This year marks the centenary of the iconic Raj-era colonial novel A Passage to India which was selected as one of the 100 great books of English literature in the 20th century by the Modern Library. The book made it to the 1924 James Tait Black memorial prize for fiction and won hosannas even from the Time critics who included it in their 100 great novels listing.

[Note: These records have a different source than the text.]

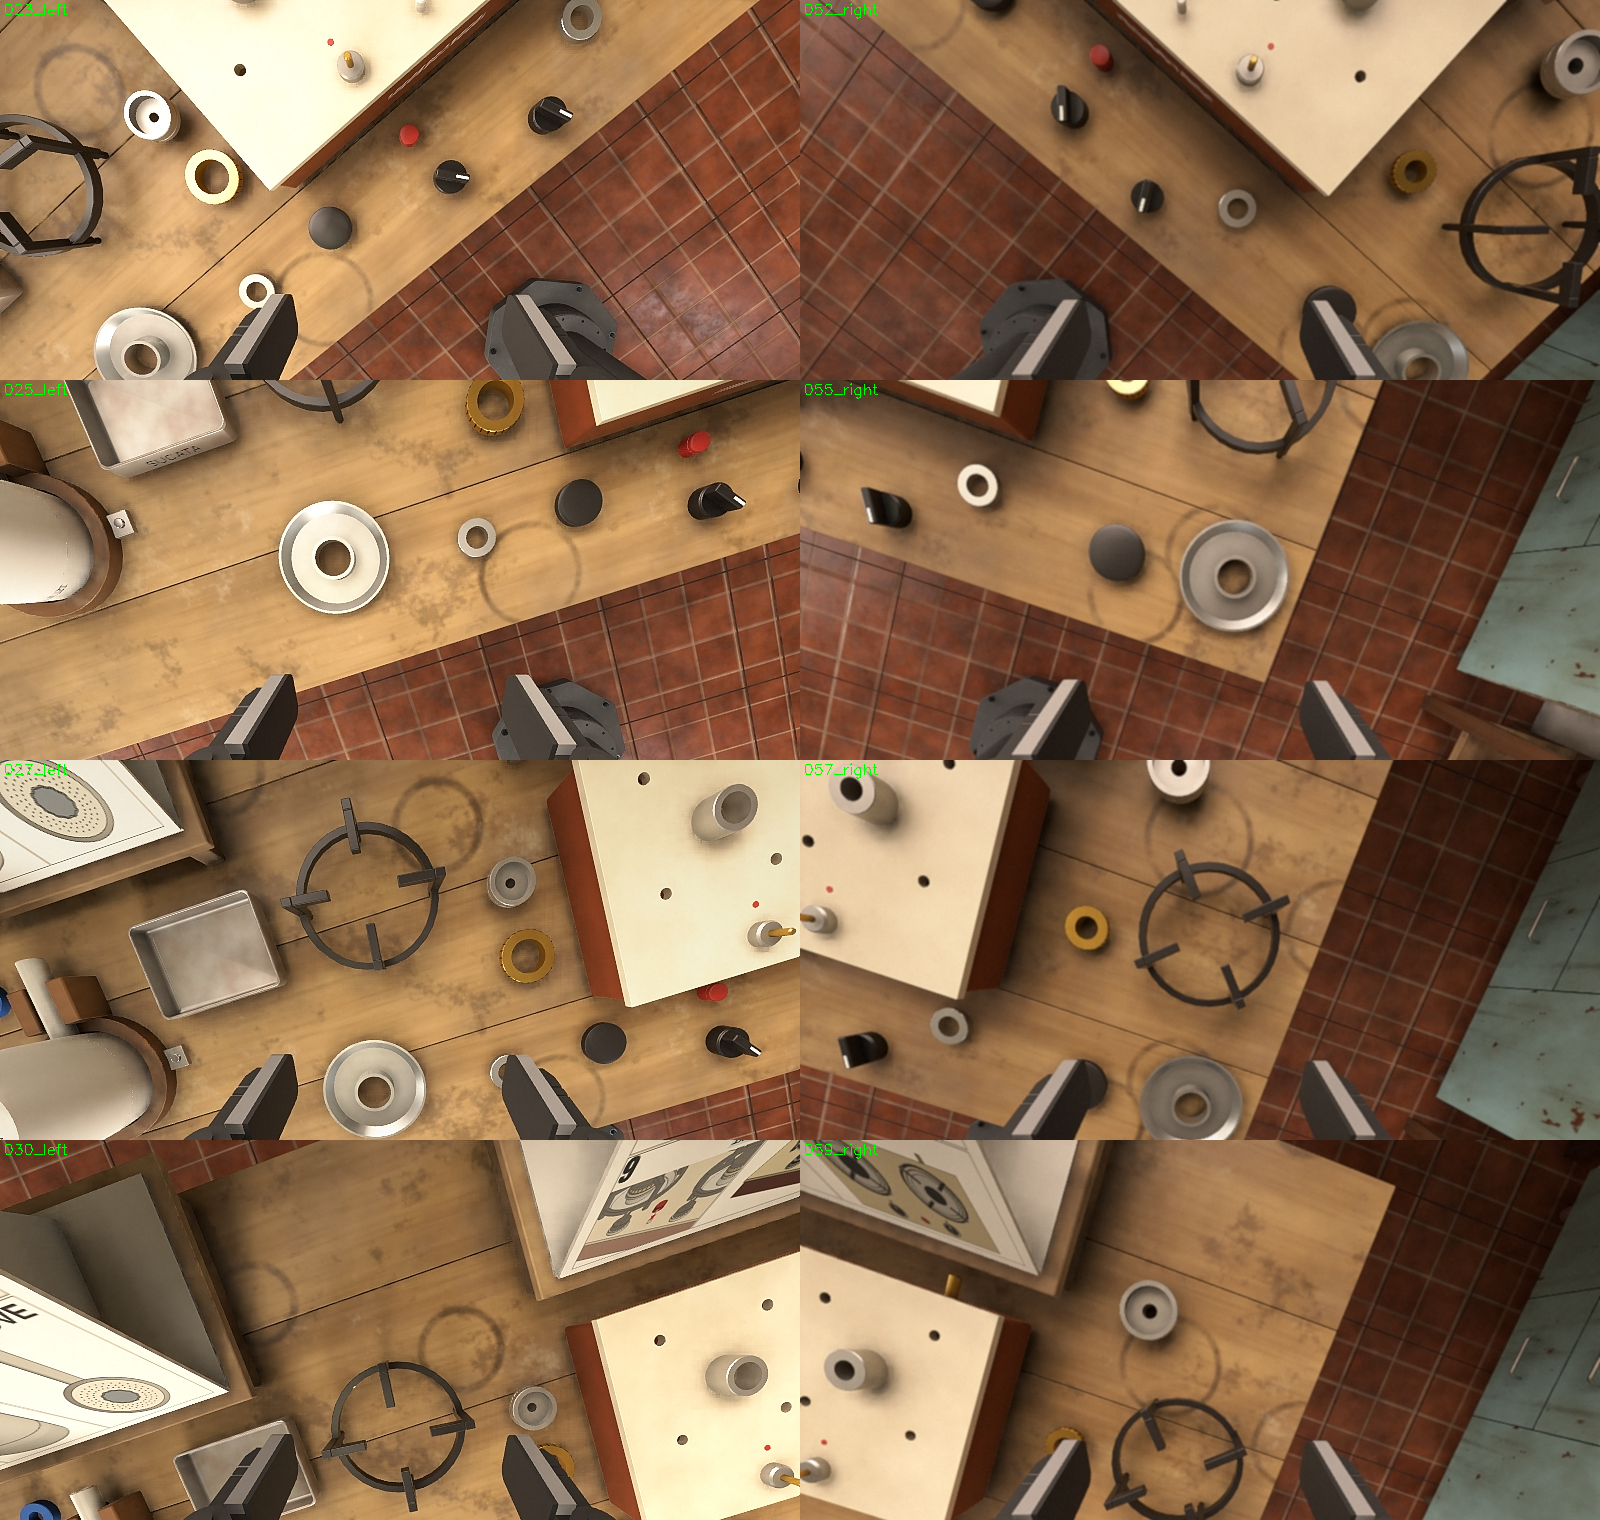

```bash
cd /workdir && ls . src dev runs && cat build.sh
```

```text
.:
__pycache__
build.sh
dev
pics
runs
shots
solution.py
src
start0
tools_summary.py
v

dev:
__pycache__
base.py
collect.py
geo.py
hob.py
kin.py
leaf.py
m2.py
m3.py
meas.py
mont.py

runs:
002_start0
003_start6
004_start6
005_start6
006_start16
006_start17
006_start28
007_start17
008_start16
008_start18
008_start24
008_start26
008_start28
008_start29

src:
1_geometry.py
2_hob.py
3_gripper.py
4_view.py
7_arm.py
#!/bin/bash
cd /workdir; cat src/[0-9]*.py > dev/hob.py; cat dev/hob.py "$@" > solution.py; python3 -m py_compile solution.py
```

Written by E. M. Forster, the book is a literary masterpiece set against the backdrop of British rule in India. The title, A Passage to India, was taken from the American poet Walt Whitman's poem Leaves of Grass and was based on Forster’s own experiences in India while he was employed as the private secretary to the Maharaja of Dewas. That in itself was an inversion of the colonial trope of the ruler being served by the natives.
More people are familiar with the book’s plot from David Lean’s sensitively made film of the same name which went on to win 11 Academy nominations and two awards. Lean, who also wrote the screenplay and incorporated a few more details and scenes not in the book, captured brilliantly the diffidence of the young Indian doctor in Victor Banerjee who lived the part to the hilt. From this diffidence, interspersed with flashes of aggressiveness, we get to see through him the caged soul of the Indians who sway between asserting their cultural beliefs and identity even as they are restrained brutishly by the colonial masters and their imposing worldview.
A Passage to India is a powerful assay into the muddled relations between the rulers and the ruled with all the nuanced colonial mistrusts and prejudices that run rife between two inherently polar forces. Forster, the humanist, presents to us the painful passage which is the journey to understand India spiritually just as it signified for Whitman erupting in a civilisational conflict.
In the book, the clash of cultures of the Orient and the Occident eventually ends up with the promise of a delicately wrought reconciliation sundered forever by shame and prejudice. The twain shall never meet seems to be Forster’s considered opinion as the Indian Dr Aziz and Cyril Fielding, the English principal of the government college whose empathy with the Indians stands out, agree to disagree at letting the threads of their frayed friendship fly in the winds. The two English women in the novel, Adela and Mrs Morre, who come to “see” India finally do not see it. Despite the bridge party and despite speaking the same language as the bridge founders, leading to nowhere.
Forster’s writing leaves us in no doubt - a subjugated people cannot live in harmony with their colonial masters. For that freedom and equality are imperative.
To see what a difference freedom can make, you just have to look at the world outside India, 76 years after India won its freedom. Today the passage of Forster’s book has come full circle with a brown, Rishi Sunak, presiding over the colonisers. India's diaspora is powerful, rich and successful. No longer are Indians considered through a western refraction as inefficient and unreliable. Over these last seven decades, India has only become surer in its identity and its place in the geopolitical arena.
From a time when it was all about the passage of the Occident to India’s raw materials and human resources, over the last 30 years the West has been making a determined passage to India for its large market. Post-colonial India is no longer ready to accept being seen as inferior and is determined to climb out of the developing country paradigm. As the sixth-largest consumer market, the sixth-largest importer and ninth-largest exporter as of 2022, Indians are no longer diffident like Dr Aziz. India is now perceived as a leader of the developing world that firmly believes the global south should have a voice.
The India story is not just a bon mot but heralds a different kind of passage to a new world order.